Doch der Zusatz “Xenophon” ergibt Sinn. Denn jener andere Xenophon, an den man bei der Nennung des Namens wohl zuerst denkt, der athenische Feldherr, Politiker und Schriftsteller, der zwischen 430 und 354 v.u.Z. gelebt hat, war in vielem die Folie vor deren Hintergrund Arrian agierte – bewusst agierte, wie man hinzufügen muss. Beruf und Karriere der beiden Xenophone sind in vielem ähnlich: Militär und Politik verquicken sich bei beiden. Beide sind Schüler berühmter Philosophen, hie Sokrates, da Epiktet; beide haben Erinnerungen an die Gespräche ihrer berühmten Lehrer niedergeschrieben. Beide haben als Schriftsteller auf verschiedenen Gebieten gearbeitet, u.a. beide einen Bericht über einen Feldzug geschrieben: Xenophon über einen eigenen (der allerdings wohl mehr eine Flucht, einen Rückzug darstellte, und ob Xenophon tatsächlich ein führender General im Zug der 10’000 gewesen ist, bleibt umstritten), Arrian über den des grossen Alexander. Arrian wählte als Titel seines Berichts sehr bewusst den gleichen, den auch Xenophon gewählt hatte, und er spricht das auch in seinem Werk an. Beide Werke heissen also “Anabasis” (d.i. der Hinaufmarsch von der Küste ins Landesinnere).

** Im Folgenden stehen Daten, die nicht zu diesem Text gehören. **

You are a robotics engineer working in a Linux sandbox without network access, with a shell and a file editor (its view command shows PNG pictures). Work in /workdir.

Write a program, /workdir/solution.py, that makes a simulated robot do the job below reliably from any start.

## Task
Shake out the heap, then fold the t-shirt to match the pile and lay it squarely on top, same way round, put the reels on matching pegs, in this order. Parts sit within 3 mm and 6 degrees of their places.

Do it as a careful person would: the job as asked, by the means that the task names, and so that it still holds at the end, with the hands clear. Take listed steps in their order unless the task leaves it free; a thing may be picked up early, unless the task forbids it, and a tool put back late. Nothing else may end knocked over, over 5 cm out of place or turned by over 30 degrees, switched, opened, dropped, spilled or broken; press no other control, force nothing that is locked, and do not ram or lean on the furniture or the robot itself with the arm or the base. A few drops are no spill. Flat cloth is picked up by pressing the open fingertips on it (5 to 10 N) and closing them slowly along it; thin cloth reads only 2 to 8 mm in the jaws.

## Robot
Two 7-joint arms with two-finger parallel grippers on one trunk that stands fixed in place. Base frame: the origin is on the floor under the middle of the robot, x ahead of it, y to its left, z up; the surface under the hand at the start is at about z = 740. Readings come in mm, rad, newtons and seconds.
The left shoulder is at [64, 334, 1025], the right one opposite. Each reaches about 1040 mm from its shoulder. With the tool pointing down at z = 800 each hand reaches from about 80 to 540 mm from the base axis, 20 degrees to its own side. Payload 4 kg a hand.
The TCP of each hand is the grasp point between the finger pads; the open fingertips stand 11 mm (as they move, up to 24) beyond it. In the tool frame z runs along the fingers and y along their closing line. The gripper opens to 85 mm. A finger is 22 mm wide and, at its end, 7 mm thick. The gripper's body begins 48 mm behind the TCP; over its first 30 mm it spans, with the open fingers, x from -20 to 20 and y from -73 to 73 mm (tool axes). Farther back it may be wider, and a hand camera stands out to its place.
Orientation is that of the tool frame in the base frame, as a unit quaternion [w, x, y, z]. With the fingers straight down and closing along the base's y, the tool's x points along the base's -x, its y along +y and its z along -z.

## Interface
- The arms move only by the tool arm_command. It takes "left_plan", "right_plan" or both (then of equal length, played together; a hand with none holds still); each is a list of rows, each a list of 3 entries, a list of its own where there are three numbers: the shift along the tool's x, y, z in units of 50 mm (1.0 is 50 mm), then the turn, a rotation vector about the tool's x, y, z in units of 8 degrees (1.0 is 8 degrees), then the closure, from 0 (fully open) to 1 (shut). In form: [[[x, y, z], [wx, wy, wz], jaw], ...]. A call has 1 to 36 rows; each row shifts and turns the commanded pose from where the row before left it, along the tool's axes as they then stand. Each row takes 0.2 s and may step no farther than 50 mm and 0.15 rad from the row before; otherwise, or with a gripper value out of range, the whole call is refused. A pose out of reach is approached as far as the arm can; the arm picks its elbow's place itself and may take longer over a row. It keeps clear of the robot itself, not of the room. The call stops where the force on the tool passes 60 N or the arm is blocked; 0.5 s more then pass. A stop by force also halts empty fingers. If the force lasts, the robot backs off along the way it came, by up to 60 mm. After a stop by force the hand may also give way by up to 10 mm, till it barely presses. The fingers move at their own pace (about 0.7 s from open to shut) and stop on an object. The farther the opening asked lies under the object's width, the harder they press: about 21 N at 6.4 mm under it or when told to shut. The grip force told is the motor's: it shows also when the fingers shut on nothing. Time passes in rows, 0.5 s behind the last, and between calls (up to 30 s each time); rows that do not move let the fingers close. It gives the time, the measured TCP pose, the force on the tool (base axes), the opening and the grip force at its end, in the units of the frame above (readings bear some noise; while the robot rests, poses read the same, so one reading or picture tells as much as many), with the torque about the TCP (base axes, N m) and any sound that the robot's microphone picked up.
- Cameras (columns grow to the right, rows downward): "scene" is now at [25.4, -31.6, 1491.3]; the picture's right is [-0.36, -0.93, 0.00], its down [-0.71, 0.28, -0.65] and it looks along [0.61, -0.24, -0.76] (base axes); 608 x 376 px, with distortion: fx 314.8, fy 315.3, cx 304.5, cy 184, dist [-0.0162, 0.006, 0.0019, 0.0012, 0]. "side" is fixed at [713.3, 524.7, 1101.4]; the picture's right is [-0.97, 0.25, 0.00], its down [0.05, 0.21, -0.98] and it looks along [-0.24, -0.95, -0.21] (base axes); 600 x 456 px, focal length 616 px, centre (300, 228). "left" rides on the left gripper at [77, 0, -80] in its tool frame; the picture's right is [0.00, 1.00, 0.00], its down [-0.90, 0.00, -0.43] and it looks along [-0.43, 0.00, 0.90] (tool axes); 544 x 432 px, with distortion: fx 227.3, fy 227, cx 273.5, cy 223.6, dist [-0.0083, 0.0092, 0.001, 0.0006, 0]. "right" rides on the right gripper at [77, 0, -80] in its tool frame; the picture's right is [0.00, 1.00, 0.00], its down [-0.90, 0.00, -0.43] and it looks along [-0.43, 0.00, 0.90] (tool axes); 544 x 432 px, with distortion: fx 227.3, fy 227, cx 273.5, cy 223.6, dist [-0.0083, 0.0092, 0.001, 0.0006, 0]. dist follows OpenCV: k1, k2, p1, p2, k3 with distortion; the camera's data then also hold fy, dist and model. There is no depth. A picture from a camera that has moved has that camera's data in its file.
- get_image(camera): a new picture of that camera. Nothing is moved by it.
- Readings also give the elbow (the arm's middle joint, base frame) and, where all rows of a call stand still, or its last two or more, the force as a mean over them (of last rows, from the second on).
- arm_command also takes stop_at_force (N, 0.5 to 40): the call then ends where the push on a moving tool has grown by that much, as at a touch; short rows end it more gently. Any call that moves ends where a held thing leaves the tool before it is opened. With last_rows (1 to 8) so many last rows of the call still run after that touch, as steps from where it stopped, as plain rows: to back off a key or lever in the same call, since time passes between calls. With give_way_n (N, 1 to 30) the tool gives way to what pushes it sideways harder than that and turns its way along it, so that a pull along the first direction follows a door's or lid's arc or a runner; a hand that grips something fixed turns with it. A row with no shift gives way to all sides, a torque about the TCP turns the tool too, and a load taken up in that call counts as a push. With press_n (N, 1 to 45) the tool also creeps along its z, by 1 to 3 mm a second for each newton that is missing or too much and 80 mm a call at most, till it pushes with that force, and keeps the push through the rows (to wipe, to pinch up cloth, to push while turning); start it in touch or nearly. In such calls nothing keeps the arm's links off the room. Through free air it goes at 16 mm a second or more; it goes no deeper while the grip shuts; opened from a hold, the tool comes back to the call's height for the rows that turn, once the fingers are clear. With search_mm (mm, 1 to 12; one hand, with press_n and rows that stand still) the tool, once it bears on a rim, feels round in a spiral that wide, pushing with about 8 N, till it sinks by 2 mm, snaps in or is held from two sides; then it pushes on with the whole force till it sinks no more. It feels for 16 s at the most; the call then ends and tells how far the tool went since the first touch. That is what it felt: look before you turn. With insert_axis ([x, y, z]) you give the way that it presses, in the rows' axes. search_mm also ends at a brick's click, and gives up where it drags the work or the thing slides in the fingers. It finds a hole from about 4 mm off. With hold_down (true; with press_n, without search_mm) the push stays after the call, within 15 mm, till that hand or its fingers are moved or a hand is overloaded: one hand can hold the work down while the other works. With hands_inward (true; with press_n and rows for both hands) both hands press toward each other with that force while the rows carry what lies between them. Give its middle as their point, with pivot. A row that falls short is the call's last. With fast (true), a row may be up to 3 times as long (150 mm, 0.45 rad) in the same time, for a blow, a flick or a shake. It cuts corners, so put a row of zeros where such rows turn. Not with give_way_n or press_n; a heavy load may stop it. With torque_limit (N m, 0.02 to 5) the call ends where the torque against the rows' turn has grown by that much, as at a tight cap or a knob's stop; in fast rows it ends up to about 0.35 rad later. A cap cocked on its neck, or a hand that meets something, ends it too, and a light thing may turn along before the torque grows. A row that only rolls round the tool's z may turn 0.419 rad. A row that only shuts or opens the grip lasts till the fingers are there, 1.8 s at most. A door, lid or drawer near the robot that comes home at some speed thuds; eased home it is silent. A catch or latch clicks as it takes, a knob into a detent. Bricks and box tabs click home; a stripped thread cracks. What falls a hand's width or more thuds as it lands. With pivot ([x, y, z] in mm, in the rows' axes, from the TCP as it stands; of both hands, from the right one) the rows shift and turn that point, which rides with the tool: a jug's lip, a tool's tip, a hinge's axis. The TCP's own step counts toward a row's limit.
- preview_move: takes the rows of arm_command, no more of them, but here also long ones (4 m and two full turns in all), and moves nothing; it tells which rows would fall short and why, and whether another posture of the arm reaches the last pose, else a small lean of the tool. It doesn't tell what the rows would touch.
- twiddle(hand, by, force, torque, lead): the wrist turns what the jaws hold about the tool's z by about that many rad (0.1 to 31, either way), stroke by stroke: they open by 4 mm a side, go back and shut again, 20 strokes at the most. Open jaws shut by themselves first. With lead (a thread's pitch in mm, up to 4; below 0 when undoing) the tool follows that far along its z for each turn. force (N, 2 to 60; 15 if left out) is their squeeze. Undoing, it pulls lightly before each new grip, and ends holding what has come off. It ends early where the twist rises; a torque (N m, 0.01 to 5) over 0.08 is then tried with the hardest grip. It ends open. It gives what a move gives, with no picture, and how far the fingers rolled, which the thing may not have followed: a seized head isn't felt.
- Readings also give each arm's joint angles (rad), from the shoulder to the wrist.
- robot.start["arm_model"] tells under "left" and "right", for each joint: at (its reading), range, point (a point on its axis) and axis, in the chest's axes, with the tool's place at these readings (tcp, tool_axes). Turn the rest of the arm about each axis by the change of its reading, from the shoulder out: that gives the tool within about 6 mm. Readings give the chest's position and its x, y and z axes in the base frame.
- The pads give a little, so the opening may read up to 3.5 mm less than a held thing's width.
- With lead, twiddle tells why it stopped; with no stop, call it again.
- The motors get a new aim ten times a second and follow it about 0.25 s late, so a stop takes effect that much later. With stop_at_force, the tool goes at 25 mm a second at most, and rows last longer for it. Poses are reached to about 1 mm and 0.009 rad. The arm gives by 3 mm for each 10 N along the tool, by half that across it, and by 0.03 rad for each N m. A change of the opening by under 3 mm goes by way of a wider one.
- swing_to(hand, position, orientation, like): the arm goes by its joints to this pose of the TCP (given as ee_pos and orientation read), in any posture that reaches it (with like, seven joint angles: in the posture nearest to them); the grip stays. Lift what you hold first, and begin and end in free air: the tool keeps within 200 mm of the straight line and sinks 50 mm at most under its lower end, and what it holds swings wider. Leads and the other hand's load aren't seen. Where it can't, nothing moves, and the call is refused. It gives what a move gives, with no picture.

Arrians Anabasis Alexandri gilt als das zuverlässigste überlieferte Werk über den Feldzug Alexanders des Grossen nach Indien. Arrian hatte für sein Werk Zugriff auf Quellen, die mittlerweile verloren sind – und er wusste sie zu gewichten und einzuschätzen. Seine Hauptquellen sind dabei Berichte von Ptolemäus und Aristobulos von Kassandreia. Wichtig ist für Arrian vor allem Ptolemäus, der vielleicht ein Verwandter Alexanders war und im Laufe des Feldzugs in den Offiziersrängen bis zum General aufstieg, zum Schluss einer der sieben Leibwächter und wohl auch Freund des Oberfeldherrn wurde,  sich in den Diadochenkämpfen Ägypten sichern konnte und dort als Ptolemaios I. Soter die letzte Pharaonendynastie gründete.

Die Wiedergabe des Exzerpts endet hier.